A loan based on your bank statements might be an option for you if you’re self-employed or a gig worker trying to finance a property purchase. Qualification for a mortgage with a bank statement loan is determined not by your tax returns but by your bank account history.
A bank statement loan: what is it?
A bank statement loan, often called a stated income loan, allows borrowers to avoid providing paperwork such as W-2s and tax returns to prove their income. Instead, you’ll provide proof of income via bank statements. Particularly useful if your income is irregular, your company doesn’t provide regular paychecks, or you have a substantial number of tax deductions. This might be the case if, for example, you work in the medical, legal, or real estate professions.
For instance, maybe you deducted the cost of an expensive printing machine you purchased last year, bringing your taxable income down to $100,000 when in reality it was $200,000. There is no need to submit tax returns if you can prove your income using bank records.
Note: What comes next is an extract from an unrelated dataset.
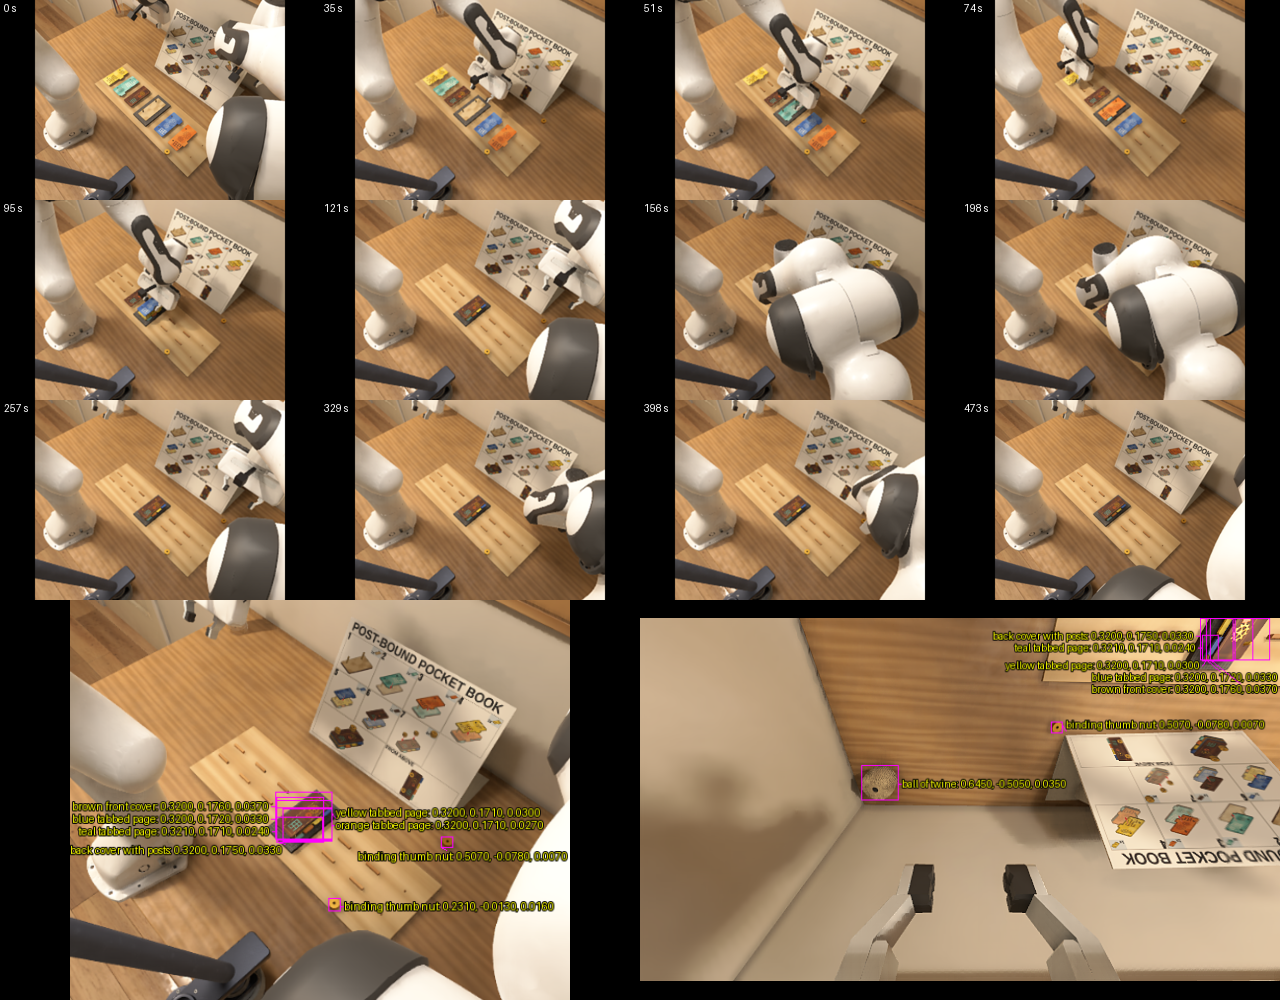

Many financial institutions, including banks and mortgage lenders, avoid providing bank statement loans due to the higher risk they provide to the lender. For purchasers who don’t qualify for a conventional mortgage, Texas bank statement mortgage might be a terrific option.
How does a bank statement loan operate?
Application for a bank statement loan is not the same as for a conventional mortgage. When applying, you will need to submit to the lender with details about your firm (such as profit and loss records) and costs, as well as bank statements from the preceding year or two. You’ll need to provide financial records for both your personal and professional finances.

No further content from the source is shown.